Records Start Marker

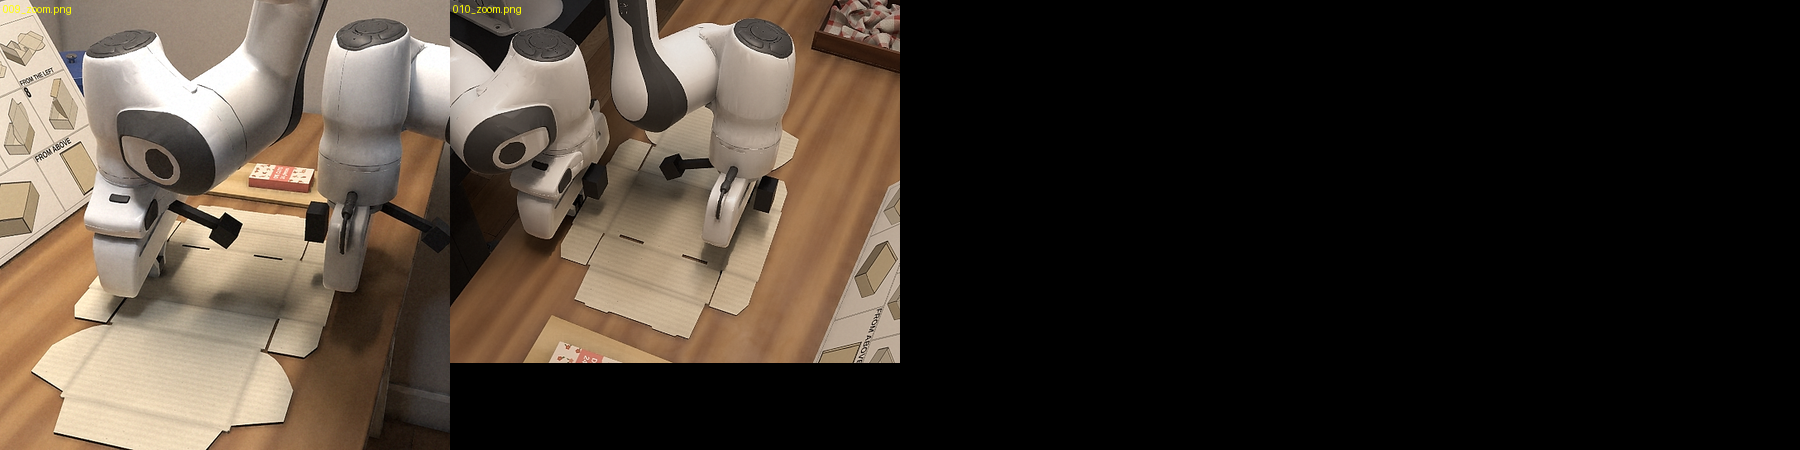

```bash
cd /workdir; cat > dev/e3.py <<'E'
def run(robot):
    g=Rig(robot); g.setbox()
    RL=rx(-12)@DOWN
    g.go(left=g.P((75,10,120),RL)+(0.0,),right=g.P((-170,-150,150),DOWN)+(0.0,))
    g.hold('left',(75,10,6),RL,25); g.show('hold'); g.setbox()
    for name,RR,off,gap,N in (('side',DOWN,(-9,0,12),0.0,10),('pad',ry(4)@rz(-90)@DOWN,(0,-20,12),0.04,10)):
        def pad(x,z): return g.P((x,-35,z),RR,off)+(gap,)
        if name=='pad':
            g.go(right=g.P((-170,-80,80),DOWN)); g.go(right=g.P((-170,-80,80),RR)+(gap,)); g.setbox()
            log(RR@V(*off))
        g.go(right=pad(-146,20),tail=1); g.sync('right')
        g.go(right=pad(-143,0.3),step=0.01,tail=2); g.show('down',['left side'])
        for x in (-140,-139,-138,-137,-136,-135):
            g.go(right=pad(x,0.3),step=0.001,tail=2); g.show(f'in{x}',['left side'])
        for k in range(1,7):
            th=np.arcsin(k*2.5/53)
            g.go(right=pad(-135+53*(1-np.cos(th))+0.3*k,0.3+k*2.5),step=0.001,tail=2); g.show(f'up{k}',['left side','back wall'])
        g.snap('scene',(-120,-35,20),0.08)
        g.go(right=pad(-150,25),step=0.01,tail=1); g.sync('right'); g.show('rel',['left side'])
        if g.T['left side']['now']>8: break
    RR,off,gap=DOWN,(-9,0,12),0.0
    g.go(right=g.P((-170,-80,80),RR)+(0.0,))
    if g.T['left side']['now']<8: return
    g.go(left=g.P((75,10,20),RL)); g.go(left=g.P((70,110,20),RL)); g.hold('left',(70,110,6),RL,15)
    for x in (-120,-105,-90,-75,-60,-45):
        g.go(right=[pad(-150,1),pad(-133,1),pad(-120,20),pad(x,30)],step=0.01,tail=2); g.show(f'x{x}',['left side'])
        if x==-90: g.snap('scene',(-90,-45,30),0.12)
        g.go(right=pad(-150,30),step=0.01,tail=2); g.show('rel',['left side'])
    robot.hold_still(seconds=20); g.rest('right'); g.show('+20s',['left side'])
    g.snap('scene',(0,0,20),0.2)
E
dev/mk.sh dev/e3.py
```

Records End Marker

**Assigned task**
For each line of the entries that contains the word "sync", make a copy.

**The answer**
        g.go(right=pad(-146,20),tail=1); g.sync('right')
        g.go(right=pad(-150,25),step=0.01,tail=1); g.sync('right'); g.show('rel',['left side'])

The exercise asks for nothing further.